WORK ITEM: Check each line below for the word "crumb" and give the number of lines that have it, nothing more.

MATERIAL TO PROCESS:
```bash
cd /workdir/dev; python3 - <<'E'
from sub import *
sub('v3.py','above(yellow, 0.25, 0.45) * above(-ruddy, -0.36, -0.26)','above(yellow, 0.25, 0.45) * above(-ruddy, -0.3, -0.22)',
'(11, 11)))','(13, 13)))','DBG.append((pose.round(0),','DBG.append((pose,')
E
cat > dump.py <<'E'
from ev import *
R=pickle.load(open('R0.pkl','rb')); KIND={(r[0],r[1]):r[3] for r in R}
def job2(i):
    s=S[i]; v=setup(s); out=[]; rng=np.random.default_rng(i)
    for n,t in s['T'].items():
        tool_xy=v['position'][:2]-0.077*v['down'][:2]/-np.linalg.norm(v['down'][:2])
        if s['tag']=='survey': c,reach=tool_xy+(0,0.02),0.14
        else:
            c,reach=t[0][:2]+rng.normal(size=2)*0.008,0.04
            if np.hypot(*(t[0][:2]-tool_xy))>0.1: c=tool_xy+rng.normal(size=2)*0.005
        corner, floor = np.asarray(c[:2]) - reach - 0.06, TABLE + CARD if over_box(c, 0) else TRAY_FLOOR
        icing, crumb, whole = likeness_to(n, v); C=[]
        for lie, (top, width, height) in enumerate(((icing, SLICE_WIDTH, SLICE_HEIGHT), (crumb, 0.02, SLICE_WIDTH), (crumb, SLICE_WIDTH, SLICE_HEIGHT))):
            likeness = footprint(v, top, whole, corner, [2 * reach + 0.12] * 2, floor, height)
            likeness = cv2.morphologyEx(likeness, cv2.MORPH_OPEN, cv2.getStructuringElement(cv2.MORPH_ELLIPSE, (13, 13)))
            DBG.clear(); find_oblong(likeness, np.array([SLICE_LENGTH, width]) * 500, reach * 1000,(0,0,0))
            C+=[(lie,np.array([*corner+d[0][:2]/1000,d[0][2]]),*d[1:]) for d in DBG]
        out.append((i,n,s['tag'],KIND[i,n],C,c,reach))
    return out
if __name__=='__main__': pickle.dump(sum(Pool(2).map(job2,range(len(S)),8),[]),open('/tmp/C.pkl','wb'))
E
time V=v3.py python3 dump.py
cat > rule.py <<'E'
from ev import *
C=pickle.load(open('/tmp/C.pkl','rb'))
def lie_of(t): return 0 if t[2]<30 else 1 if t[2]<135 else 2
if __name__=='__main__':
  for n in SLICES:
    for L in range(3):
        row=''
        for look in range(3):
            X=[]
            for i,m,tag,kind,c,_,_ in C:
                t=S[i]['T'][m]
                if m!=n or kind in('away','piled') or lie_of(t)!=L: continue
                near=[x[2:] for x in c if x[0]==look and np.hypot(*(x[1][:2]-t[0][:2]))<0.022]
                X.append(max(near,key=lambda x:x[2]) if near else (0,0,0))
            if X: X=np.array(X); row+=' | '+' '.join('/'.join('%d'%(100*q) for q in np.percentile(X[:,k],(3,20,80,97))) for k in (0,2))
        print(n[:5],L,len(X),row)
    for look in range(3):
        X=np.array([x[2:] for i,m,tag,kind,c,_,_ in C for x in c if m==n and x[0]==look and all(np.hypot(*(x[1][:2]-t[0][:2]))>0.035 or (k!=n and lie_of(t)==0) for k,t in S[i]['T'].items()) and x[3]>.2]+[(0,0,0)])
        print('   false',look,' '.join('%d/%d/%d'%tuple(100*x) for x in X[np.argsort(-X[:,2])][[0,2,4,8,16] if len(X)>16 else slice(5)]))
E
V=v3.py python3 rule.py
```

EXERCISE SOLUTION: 2